UPDATE: Well the national day parade was interesting, but the turmoil in the stock markets worse a roller coaster ride with 360 degree loops. On Tuesday night, after the US Fed released its statement just less than 2 hours before the close of the trading session the DOW Jones Index plummeted then rebounded to close up 400+points. Well you have to take that as the rebound...like it or not. However, these violent moves I believe is a preview to problems ahead in the actual global economy. I believe we might see some calm in the financial markets after the wild ride of the past few days - but it is a market waiting to react to evidence confirming the problems it suspects. ..and there are many brewing. Besides the US economic slowdown which now looks more like a coming recession, the European debt crisis and the inability of central banks and leaders to convincingly address the widening debt crisis....we also see problems popping up else where - China's inflation hit the highest level in recent years as food prices soar and Hong Kong's property bubble looks like it is bursting judging from the results of the recent land auction which saw land plots going for 30% lower than previous auctions. It is hard to be optimistic given the current state of the global economy.
When they start using word "violent" on stock market moves, you know you're looking at market swings that are extreme. We saw just that yesterday when the Dow Jones Index fell by 600 points. After getting external shocks from the European crisis. US debt ceiling debacle and S&P downgrade of US sovereign debt, the market is generating its own shock. With markets convulsing, confidence is falling fast and that creates a self-fulfilling prophesy of double dip recession that caused the initial falls in the stock market. If the markets keeps falling, the negative wealth effect will cause a recession the fear of which was causing markets to fall. It is something like a sick person getting worse because he gets overly stressed about his poor health. A recession like I explained 2 postings ago will make all the debts countries and individuals piled up over recent years harder to pay for and we will almost be in it for the long haul.
Yesterday's fall of US stock market is quite stunning. Analysts attributed it to S&P's downgrade of US sovereign debt. Ironically, when fear grips investors they flee to US treasuries - instead of falling after the downgrade, they actually rose and interest on treasuries fell.
With govts unable to spend money, it is left to central bankers to print money and flood the system with liquidity to calm the markets. Like I explained in my earlier posting, such moves can buy some time and hope but are likely to fail. Over the weekend, the ECB announced it will start buying Italian and Portuguese debt by printing money. In the earlier round of money printing, the ECB would sterilise the money printed to prevent almost certain inflation [Link]. This time they won't bother. They will do what US Fed do and just print their way out of trouble.

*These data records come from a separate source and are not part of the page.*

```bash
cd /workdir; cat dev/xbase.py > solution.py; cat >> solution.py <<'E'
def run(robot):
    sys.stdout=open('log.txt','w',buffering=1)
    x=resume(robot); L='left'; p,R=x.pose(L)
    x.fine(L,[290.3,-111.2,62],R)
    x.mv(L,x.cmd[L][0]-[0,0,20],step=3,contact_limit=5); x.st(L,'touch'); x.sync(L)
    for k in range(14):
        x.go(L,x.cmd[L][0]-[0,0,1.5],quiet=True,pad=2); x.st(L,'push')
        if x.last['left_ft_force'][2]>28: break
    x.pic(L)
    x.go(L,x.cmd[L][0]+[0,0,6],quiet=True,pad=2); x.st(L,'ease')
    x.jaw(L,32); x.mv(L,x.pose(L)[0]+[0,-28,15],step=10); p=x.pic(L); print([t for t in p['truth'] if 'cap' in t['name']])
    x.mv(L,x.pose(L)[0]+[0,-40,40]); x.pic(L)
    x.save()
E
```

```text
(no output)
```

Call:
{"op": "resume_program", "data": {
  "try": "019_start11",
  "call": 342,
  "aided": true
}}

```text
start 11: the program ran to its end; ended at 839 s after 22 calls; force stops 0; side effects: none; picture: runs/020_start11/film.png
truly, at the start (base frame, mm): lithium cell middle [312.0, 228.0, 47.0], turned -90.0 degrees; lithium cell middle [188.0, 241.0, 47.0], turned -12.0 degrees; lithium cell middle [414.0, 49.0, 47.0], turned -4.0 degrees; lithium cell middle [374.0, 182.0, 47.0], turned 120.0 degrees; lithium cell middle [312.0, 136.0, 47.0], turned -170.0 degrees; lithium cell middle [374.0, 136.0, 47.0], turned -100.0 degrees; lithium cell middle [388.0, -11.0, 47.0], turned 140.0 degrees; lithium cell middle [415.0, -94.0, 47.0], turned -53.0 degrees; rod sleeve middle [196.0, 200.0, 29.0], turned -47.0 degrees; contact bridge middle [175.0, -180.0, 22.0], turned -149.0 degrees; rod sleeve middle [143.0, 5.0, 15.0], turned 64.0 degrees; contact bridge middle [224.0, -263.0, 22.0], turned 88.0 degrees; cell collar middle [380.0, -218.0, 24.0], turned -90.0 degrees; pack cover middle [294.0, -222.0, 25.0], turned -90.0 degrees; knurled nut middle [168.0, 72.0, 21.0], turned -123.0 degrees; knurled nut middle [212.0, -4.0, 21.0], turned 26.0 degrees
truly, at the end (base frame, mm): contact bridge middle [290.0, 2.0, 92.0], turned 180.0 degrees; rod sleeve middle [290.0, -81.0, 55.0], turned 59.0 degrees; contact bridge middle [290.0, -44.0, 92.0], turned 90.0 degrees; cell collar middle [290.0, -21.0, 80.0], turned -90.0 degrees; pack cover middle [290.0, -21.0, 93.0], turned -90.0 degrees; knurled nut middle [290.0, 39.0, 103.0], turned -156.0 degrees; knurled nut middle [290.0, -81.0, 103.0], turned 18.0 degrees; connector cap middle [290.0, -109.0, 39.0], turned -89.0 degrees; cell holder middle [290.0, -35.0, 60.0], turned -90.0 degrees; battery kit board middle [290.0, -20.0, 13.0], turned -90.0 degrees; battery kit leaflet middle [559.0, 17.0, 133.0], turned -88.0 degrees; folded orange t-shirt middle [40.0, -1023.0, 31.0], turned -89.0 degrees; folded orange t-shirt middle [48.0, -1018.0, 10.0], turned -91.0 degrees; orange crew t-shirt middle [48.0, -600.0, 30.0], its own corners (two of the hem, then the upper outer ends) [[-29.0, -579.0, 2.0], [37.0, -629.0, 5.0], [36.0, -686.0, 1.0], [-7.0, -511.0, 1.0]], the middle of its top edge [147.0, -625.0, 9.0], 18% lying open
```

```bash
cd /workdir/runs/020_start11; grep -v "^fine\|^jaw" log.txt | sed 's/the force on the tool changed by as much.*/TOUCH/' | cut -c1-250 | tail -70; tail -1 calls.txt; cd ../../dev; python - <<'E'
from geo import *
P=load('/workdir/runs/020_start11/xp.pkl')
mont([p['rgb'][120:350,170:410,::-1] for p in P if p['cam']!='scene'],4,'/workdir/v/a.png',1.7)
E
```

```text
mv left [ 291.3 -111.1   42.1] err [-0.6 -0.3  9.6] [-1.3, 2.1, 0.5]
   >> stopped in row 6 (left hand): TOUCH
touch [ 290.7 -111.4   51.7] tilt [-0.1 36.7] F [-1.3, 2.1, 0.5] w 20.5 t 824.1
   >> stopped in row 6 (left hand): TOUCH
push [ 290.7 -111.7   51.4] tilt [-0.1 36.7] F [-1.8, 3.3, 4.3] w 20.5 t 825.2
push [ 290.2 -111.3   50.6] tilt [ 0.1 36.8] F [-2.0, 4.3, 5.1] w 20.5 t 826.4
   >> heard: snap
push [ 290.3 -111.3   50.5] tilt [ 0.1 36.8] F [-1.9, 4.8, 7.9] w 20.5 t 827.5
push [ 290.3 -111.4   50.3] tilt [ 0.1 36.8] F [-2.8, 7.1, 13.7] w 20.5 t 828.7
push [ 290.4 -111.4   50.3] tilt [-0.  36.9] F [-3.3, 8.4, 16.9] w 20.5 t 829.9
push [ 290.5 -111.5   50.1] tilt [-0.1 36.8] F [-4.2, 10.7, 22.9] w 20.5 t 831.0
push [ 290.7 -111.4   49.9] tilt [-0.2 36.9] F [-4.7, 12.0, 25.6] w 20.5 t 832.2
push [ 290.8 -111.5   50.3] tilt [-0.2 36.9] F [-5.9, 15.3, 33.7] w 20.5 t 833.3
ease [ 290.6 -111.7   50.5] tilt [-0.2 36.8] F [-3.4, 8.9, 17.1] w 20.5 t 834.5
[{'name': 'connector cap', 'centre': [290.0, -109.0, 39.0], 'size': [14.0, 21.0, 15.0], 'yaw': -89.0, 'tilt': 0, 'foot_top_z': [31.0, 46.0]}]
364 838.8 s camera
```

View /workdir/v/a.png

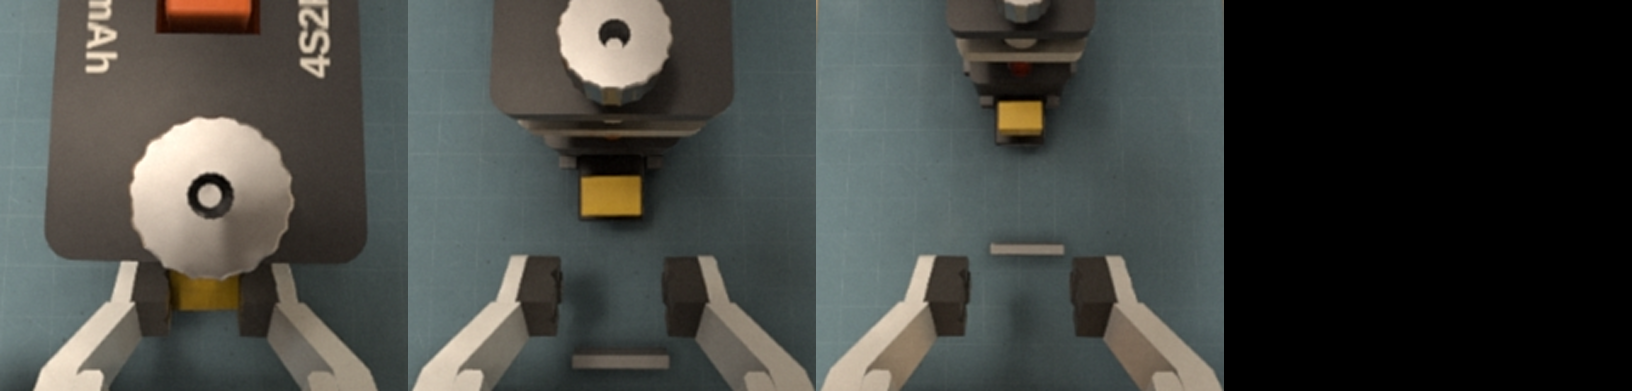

With the markets in turmoil threatening to sink the global economy faster than it would if things take a more normal course, it is very likely for the US Fed to announce or hint of QE3 tonight. There is really no more choice left. ...and no more time left. This however will be the last round of QE possible. The earlier round kept financial markets calm but resulted in commodity and oil prices going up rapidly. When QE2 ended, these markets fell...along with the stock market. QE causes inflation but is one of the few remaining tools left to buy some time and hope for a recovery. One led by either recovery in US housing market or emerging market growth is possible - but unlikely. After QE3 we are likely to have inflation and therefore unlikely to have QE4. They will have to let the system go if it does not recover by then, We will probably spend years to sort out the excesses of the last 2 decades of rising debt, rising inequality and unfulfilled promises of globalisation.
So will there be a short term rebound? ....Hmm...lets put it this way - there better be one soon or the market turmoil will put us into recession faster than the European debt crisis can. Right now the best move is for central bankers and govts to do all they can to calm markets and restore confidence. Otherwise, they advance the day of reckoning....we probably don't have to wait until 2012 if they don't do anything soon.